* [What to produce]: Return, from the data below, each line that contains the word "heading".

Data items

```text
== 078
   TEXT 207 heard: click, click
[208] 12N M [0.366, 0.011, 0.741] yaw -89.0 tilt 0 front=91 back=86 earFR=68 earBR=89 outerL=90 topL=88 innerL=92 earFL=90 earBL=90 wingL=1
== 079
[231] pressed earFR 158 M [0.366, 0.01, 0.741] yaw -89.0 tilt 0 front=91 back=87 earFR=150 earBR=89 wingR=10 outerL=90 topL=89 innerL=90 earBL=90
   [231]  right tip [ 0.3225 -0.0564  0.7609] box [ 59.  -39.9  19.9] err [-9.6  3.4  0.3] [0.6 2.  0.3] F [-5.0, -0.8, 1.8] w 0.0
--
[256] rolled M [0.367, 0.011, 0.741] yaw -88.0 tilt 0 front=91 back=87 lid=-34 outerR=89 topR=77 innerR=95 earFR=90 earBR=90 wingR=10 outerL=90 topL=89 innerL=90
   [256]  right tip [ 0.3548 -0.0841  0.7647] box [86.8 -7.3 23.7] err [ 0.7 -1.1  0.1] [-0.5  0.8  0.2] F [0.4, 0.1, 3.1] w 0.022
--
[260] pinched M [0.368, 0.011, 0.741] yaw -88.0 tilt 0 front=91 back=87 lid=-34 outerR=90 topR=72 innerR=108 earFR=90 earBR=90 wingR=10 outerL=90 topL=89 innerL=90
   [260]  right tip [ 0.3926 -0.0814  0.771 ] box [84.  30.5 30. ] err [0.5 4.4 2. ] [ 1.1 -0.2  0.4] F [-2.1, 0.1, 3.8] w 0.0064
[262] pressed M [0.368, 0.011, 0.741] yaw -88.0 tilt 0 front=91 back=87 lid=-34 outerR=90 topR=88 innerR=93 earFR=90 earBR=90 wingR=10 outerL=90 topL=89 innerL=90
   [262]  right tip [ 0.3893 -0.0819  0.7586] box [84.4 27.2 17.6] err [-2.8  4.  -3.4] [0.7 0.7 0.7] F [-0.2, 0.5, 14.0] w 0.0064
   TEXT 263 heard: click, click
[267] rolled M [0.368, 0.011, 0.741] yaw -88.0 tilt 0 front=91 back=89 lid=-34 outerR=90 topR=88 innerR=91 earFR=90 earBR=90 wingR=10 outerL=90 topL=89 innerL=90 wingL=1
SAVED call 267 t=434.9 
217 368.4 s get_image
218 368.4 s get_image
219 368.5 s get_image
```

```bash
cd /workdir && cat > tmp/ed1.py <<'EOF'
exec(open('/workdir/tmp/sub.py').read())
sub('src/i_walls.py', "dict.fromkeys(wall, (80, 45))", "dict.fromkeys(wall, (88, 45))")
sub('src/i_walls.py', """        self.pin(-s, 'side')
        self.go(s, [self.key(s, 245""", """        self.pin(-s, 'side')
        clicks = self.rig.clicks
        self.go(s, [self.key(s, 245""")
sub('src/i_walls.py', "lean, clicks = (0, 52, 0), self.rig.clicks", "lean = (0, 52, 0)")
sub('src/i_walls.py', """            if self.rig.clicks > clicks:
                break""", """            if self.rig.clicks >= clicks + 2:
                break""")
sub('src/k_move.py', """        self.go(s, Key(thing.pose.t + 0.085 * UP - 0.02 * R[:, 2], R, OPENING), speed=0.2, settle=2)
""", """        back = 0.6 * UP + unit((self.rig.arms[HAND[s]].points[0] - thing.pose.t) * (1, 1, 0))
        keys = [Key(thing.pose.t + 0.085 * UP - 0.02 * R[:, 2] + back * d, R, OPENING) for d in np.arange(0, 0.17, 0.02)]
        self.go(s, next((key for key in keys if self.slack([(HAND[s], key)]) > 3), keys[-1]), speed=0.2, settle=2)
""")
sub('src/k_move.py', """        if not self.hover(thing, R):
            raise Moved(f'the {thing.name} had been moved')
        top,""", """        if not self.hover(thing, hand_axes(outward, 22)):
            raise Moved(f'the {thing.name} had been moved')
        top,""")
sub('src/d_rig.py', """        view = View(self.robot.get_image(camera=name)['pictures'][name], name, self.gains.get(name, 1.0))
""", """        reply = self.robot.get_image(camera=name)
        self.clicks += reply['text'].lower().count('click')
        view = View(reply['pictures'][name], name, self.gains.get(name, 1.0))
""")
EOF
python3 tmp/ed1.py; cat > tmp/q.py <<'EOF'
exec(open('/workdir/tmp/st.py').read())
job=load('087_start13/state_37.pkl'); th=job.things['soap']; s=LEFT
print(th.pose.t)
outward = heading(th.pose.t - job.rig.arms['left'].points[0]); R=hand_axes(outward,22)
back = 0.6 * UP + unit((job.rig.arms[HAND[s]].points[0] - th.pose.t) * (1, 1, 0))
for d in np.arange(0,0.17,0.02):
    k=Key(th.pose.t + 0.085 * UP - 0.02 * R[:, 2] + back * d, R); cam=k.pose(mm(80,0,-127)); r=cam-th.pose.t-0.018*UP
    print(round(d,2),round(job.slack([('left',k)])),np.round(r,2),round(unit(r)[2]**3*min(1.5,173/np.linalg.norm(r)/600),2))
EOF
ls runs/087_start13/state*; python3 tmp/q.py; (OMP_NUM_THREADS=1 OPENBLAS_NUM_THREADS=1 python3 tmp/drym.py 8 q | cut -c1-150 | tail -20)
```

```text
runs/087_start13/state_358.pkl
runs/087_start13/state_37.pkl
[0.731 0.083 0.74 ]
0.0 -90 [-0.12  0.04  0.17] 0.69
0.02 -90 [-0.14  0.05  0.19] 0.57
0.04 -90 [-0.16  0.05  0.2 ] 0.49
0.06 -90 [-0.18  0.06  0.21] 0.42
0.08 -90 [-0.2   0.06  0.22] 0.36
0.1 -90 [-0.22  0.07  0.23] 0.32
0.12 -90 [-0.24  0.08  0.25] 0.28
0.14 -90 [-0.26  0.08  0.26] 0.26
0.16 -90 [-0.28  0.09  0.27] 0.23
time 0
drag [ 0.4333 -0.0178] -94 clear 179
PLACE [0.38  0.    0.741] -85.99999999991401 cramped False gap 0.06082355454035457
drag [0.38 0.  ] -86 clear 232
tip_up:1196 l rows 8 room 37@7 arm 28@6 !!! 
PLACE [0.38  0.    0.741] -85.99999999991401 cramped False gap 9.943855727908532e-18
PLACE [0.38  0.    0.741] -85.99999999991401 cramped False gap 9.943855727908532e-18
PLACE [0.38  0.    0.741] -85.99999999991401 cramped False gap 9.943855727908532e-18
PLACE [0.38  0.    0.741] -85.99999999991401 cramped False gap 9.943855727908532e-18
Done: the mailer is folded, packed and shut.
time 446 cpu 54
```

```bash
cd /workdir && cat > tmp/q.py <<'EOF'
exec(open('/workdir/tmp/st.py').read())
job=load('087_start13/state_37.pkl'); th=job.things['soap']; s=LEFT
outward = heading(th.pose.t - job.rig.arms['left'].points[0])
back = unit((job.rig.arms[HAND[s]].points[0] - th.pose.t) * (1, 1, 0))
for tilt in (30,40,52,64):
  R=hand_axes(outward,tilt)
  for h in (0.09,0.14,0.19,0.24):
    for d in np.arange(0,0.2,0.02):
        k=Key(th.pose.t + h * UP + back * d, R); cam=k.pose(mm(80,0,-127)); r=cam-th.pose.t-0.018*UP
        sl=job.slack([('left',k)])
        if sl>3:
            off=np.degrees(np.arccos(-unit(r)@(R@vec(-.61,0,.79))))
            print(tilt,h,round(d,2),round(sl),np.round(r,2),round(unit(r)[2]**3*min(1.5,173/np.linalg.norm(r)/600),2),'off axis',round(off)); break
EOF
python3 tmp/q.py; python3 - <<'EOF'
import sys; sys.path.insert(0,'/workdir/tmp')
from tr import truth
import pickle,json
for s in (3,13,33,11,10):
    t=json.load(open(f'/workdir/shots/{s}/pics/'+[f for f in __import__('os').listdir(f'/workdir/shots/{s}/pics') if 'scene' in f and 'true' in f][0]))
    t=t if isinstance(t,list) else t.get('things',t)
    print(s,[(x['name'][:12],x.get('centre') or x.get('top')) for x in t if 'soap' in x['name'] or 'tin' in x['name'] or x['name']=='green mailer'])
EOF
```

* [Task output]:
outward = heading(th.pose.t - job.rig.arms['left'].points[0]); R=hand_axes(outward,22)
outward = heading(th.pose.t - job.rig.arms['left'].points[0])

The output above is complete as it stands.